Music is a fundamental part of all our lives. We listen to music when we are bored, when we are reading, when we are on a train… everyone has a special song that reminds them of a particular moment in their lives. But what happens when music becomes a weapon of terror? Well, the prisoners in Auschwitz know this very well.
In the Polish concentration camp, music was the order of the day, but let us see in what sense.

Primo Levi writes in If this is a man: “We all feel that this music is infernal. There are only a few motifs, about a dozen, and the same ones every day, morning and evening: marches and folk songs that are dear to every German. They have engraved themselves in our minds, and they will be the last thing we shall forget from the camp.”

Music was no longer a pleasure, a source of recreation, joy and social reputation. Thanks to the documentation and the testimonies, we can now say with certainty that there was no National Socialist concentration and extermination camp in which prisoner orchestras did not play on the orders of the camp command.

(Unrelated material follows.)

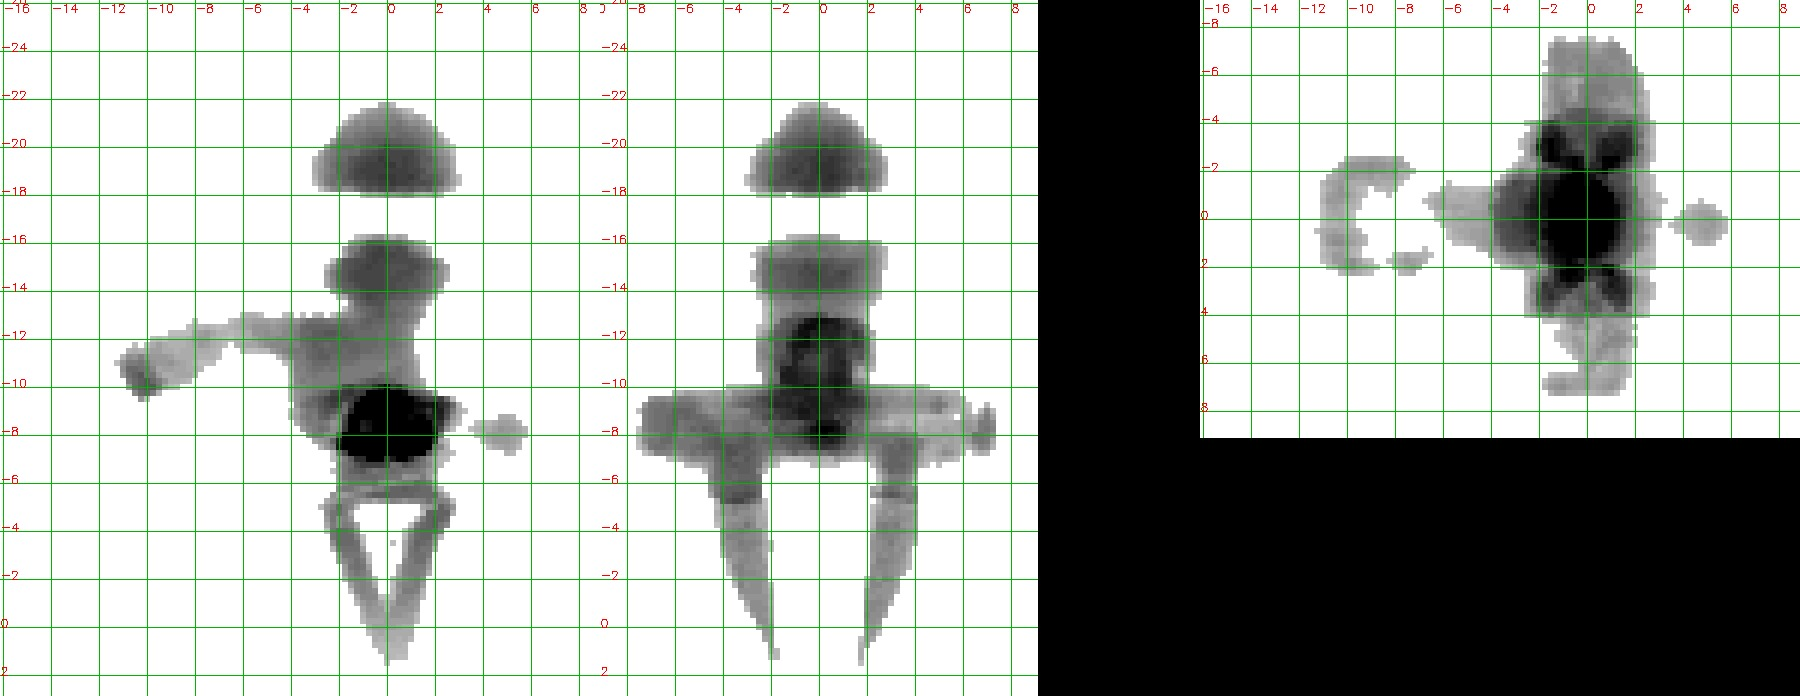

The first prisoner orchestra in Auschwitz-Birkenau was formed in the men’s camp in the summer of 1942. This was followed in April 1943 by the establishment of an all-girls orchestra in the women’s camp area. The Women’s Orchestra in Auschwitz was the only women’s orchestra that ever existed in a concentration camp. It had 47 members, all women from different parts of Europe.

Both the men’s and women’s orchestras in Auschwitz-Birkenau had representative functions. They played on official occasions, when high-ranking visitors were expected, or on Sundays on the roll call square. SS leaders and prisoners formed the audience. Furthermore, the musicians had to play music for the entertainment of the higher SS leaders at their private parties or for their relaxation after murder actions. However, the main task of the prisoners’ bands was to structure and accompany camp activities. For example, the women’s orchestra regularly played at the ramp for the arrival of the new deportees.

Music was thus a veritable instrument of terror, which on the one hand terrorized the prisoners, while on the other could be a source of hope for the musicians, who often remember that they not only witnessed the everyday abuse and humiliation, but that they also had to accompany it musically.

There was also music during the hanging and before the prisoners were sent to the gas chambers or crematoria. An orchestra or a single musician played cheerful melodies to distract the prisoners from what was happening, or the so-called “death tango” was played, which was like an omen for the imminent end.

In addition to this psychological burden, holding the instruments, reading notes and producing in cold weather, in thin clothing, hungry, sick and overtired with the knowledge that one wrong note could mean expulsion from the orchestra and thus death, was a special form of musical violence.

To sum up, there was music everywhere in the camps. Music was played constantly; it determined the rhythm of the prisoners’ lives and played an important role in increasing the horror and the destruction of human dignity.